One of the things I actually found quite so interesting about the book is that fact that Phoenix is so chronologically young. She’s been given access to books and information, and has grown at an accelerated rate, but there are moments when there does seem to be a naivety about her that can only come from having just two years of lived experience – and a restricted, trapped and guided two years at that. This partially comes through in her speech and actions, but I think is most prominently visible in the way the story is narrated and structured, because the narrative bookending of it is that it is Phoenix herself telling her story to someone in the distant future, via a recorded speech saved on a computer. And the way the story flows follows both the meandering way that stories told orally often do, but also a… not childishness, because Phoenix is anything but, but an immaturity of some aspects of her relation with the world that betray her in her storytelling. I spent a lot of the book unsure how deliberate this was as a decision, but when I got to the end, I was pretty damn sure the author had been rather clever about it all. This naivety makes Phoenix a surprisingly compelling character to read – I’d have expected the reverse – especially when combined with the emotional depth she has in other directions. Her perception of herself is complex and developed, while her her view of the world is hampered, and it leads to a richness and irrationality of characterisation that really does make her feel… well… real.

But, because the story is presented as something she’s telling orally, this has a sort of downside, in that the presentation, pacing and direction of the narrative form part of her characterisation, and suffer slightly for this. One of the things I struggled with for most of the book was trying to decide whether this was a deliberate choice and part of that characterisation, or just slightly iffy story-telling – I came down firmly on “deliberate and successful choice” by the time I got to the end, but it does mean that the flow of the story is… a little odd. It does very much feel like the flow of a story told by a normal person – it takes turns in odd places, because it’s about how they think and feel about the things that happened to them, not how a story ought best to be constructed. You get asides, and information presented not quite at the point you’d expect it. It mostly works, I can see what she’s doing, and it really does feed into giving us a sense of Phoenix as a person… but I didn’t fully enjoy it as it did detract from the coherence of the storytelling.

The book is also really rather short, and this leaves you with the feeling of a lot of different threads and ideas being set up – really interesting ones that I want to know more about – but then never being resolved, or not resolved fully, because there just wasn’t enough space. It makes me keener to read Who Fears Death, because I imagine some of them will get picked up there, but it left an amount of dissatisfaction when putting the book down – that feeling of “but what about…?”.

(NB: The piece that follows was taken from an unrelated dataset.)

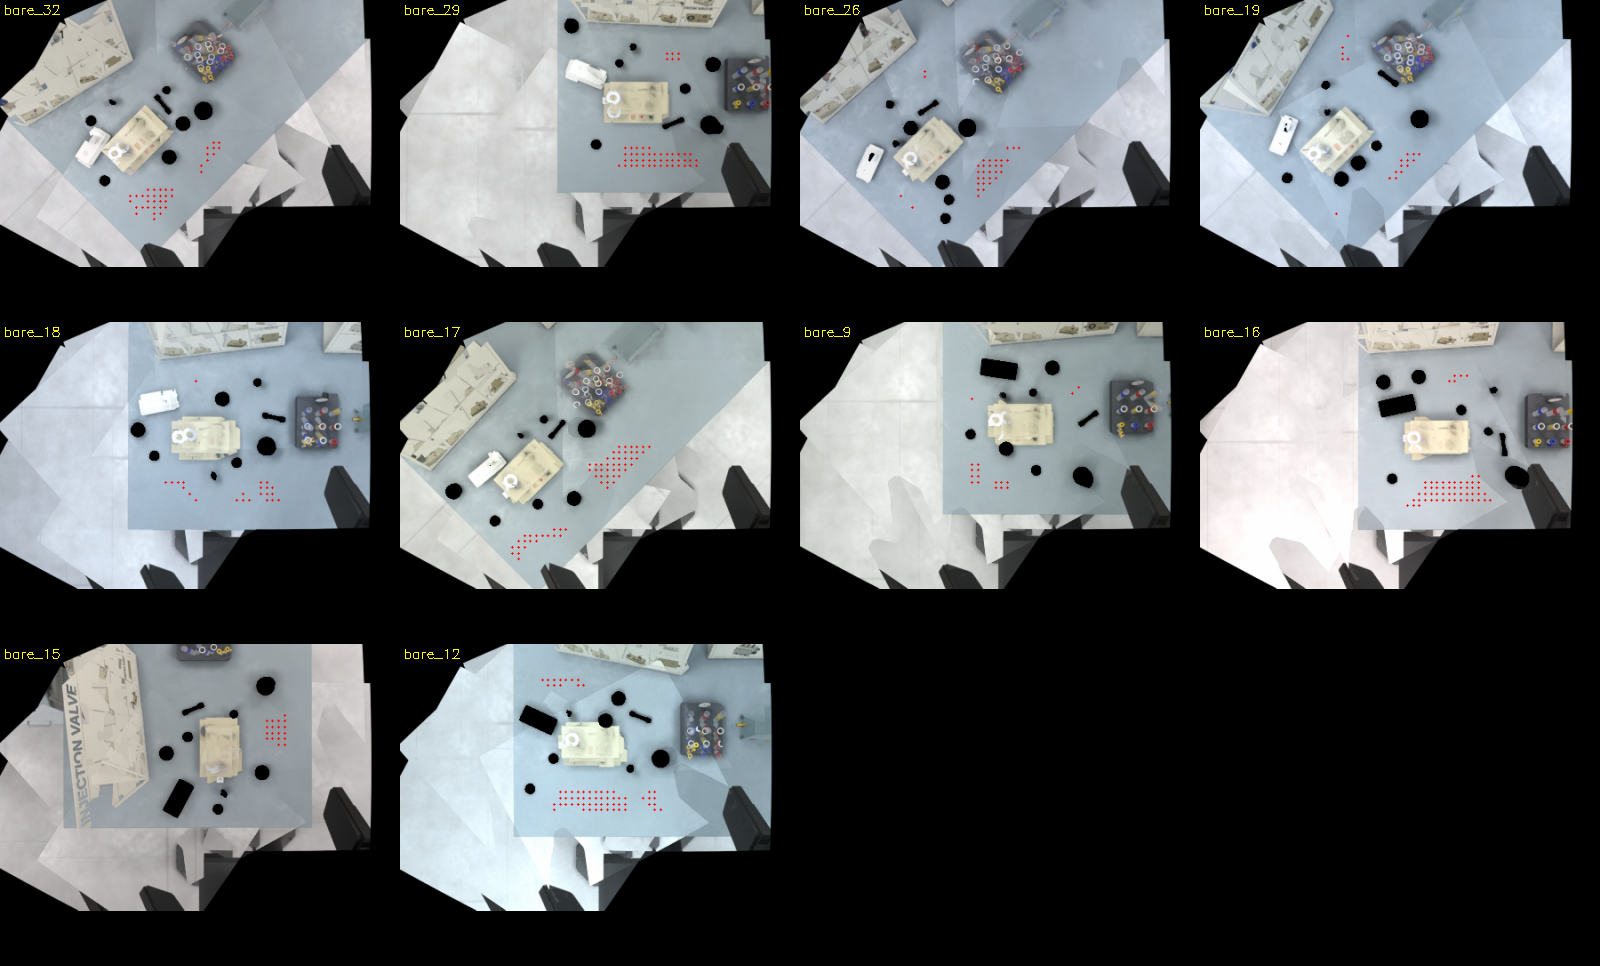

That being said, it’s still a story I had no difficulty throwing myself into, and I didn’t really want to put the book down as I was reading. For all that I have some qualms with the construction, the heart of the story is a good one, and one told in a slightly unusual but mostly successful way, with characters I care about and, in the case of the main character, have a complex self that doesn’t pin itself just to a particular trope. Phoenix isn’t totally sure who she is herself, and that exploration is really interesting, and does work to make a character you both care about and want to read more of.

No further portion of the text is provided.